Hi guys, having a blah weekend. Sunny but a little cold in NY so hard to stay out for too long with the girls. I truly hate being a single parent. It is so frickin hard. I always have to be so motivated for each little thing in order to get D3 to participate and it takes a lot of energy. Getting out of the house is such a production. Oy!!

H called me this morning to ask me for my lasagna recipe. I thought it was weird. Cant he google a lasagna recipe?? If he likes my lasagna, why doesnt he like me??

We needed to discuss a change in the custody schedule and we both talked about what would work for us. I told him I would think about his proposal. He doesnt like to watch the girls at our apt because "I cant stand being in that apartment for too long"

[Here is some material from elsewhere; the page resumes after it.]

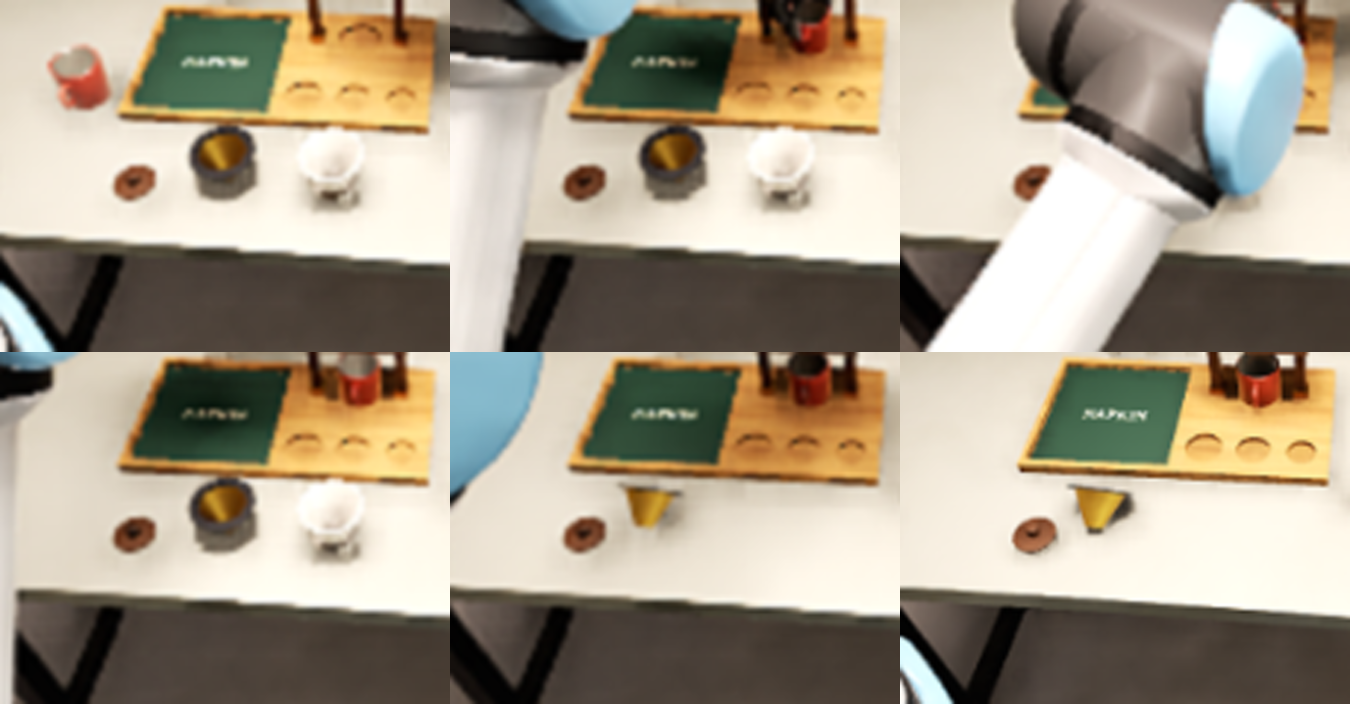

I dont respond when he says that but it does hurt my feelings. I am not so attached to this place but I did try to create a homey place for our family and it hurts that he cant stand it here.

I later emailed my H, that he's plan for the new custody works for me. He hasnt emailed back.

I am still in so much pain.

H is off to a super bowl party with my lasagna recipe and the girls and I are staying in. I turned down an invite to a super bowl party with some friends that dont know about my sitch.

As I have written about before I struggle with talking to acquaintances about my sitch and I hate hate hate being a single mom amongst families. My girls will go to many more super bowl parties, we can sit this one out and have regular evening doing puzzles and playing grocery shopping.

Ces - I read what you write about keeping my chin up over and over but it is not sinking in. Its strange with work people I can be honest but in my family focused neighborhood I struggle. I dont even know how to start sharing this. I dont know how I would ever say "H & I are separated right now" I cant imagine ever ever saying that. It still hurts so much.

"So leave the shame & guilt back there with the old BM." I dont know how to do this. I dont even know where to begin. How can I possible tell a neighbor what a failure as woman & mother & wife I am?? I am embrassed for my children to have such an awful mother.

Not providing my children with a two parent home seems like the ultimate in failure.

I do act as if everything is peachy but its just acting.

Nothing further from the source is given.